José Ignacio Fernández Guaza niega al teléfono tres veces ser quien es. Rechaza tajante ser el ultraderechista que descerrajó los dos tiros a bocajarro que segaron la vida el 23 de enero de 1977 del estudiante granadino de 19 años Arturo Ruiz García. El crimen sucedió en el corazón de Madrid durante una manifestación a favor de la amnistía de los presos políticos, la víspera de la matanza de los abogados laboralistas de Atocha. España se asomaba entonces a una semana sangrienta de alto voltaje político en la que milicias de extrema derecha maniobraban para cortocircuitar la democracia.
La fuga al extranjero del principal acusado del asesinato para esquivar el juicio, la prisión y una condena segura y sus conexiones con las fuerzas y cuerpos de seguridad del Estado abonaron las sombras de un enigma que ha durado 46 años.
Tras la insistencia de los redactores, el hombre que niega al teléfono llamarse igual que el asesino de Arturo Ruiz accede, 10 minutos después de la llamada, a reunirse con EL PAÍS.
El encuentro se desarrolla en la puerta de la estación de tren de Ingeniero Maschwitz, un apacible municipio residencial de 15.000 habitantes de clase media y casas bajas a 45 kilómetros de Buenos Aires.
Un tipo alto, corpulento, de pelo cano y frondosa barba blanca aparece caminando solo.
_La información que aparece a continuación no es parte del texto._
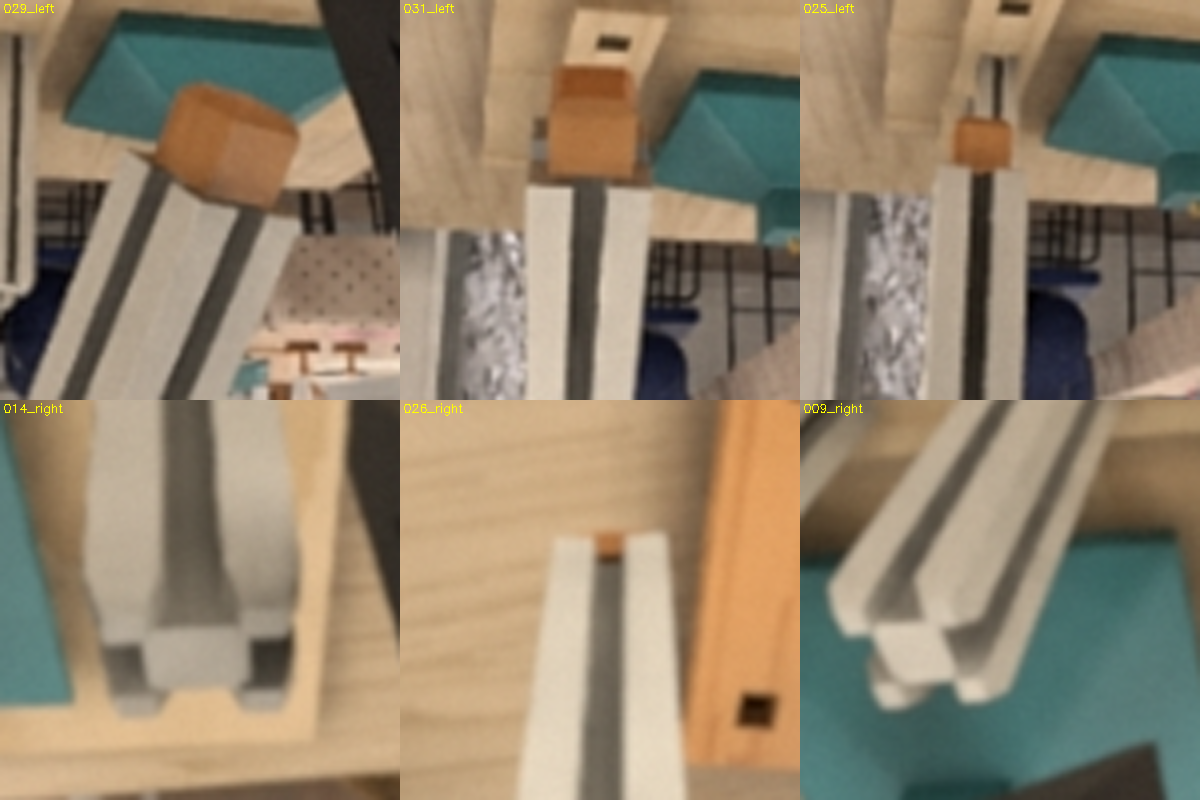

Viste una larga chaqueta beis con hombreras de colores, pantalones de lino claro y deportivas. Se dirige a los dos periodistas despacio y con un inusual aplomo. Tiene 76 años. Pide con un grito seco que nadie se le acerque.
—¡Alto! ¡Quítense la campera y desen [sic] la vuelta!
El hombre comprueba que sus interlocutores no van armados, se acerca y saca dos retratos con su móvil. Agarra con fuerza por los brazos a sus invitados y los conduce a un banco de piedra de un parque contiguo.
Tras advertir que siempre porta pistola y que un dispositivo compuesto por cuatro colaboradores civiles y una patrulla policial vigila discretamente la cita, arranca la confesión. Su relato dura dos horas y media, carece de episodios de arrepentimiento y revela la vida al límite de un prófugo bien conectado con ejércitos, servicios de inteligencia y las autoridades españolas de los estertores del franquismo.
—Me sorprende que ustedes hayan dado conmigo. Hay algo dentro de mi seguridad que ha fallado. Es imposible que me hayan localizado porque yo no tengo ninguna vinculación con España. Alguien habló. ¿Cómo han dado conmigo?
Nulo arrepentimiento
Fernández Guaza reconoce sin titubeos y mirando a los ojos ser el hombre que disparó a Arturo Ruiz en aquella manifestación de enero de 1977 en la que el escuadrón fascista irrumpió al grito de “¡Viva Cristo Rey!”.
—[Ruiz] me tiró una piedra. Agarré la pistola y le pegué al corazón. De mala leche. [...] ¿Arrepentimiento? Está usted hablando con una persona que nunca se ha arrepentido de nada.
La muerte del joven estudiante se saldó solo con la condena de Jorge Cesarsky, un argentino vinculado a la Triple A que fue sentenciado a seis años de prisión por terrorismo y tenencia ilícita de armas y que solo cumplió un año de cárcel.
Fernández Guaza nunca se sentó en el banquillo. Se esfumó de España tras el crimen y ha gozado de impunidad más de cuatro décadas. El Código Penal español, al contrario que en Francia o Italia, impide juzgar en ausencia. El sumario del caso, prescrito en el año 2000 al desconocerse su paradero, recoge varios testimonios que señalan al fugitivo.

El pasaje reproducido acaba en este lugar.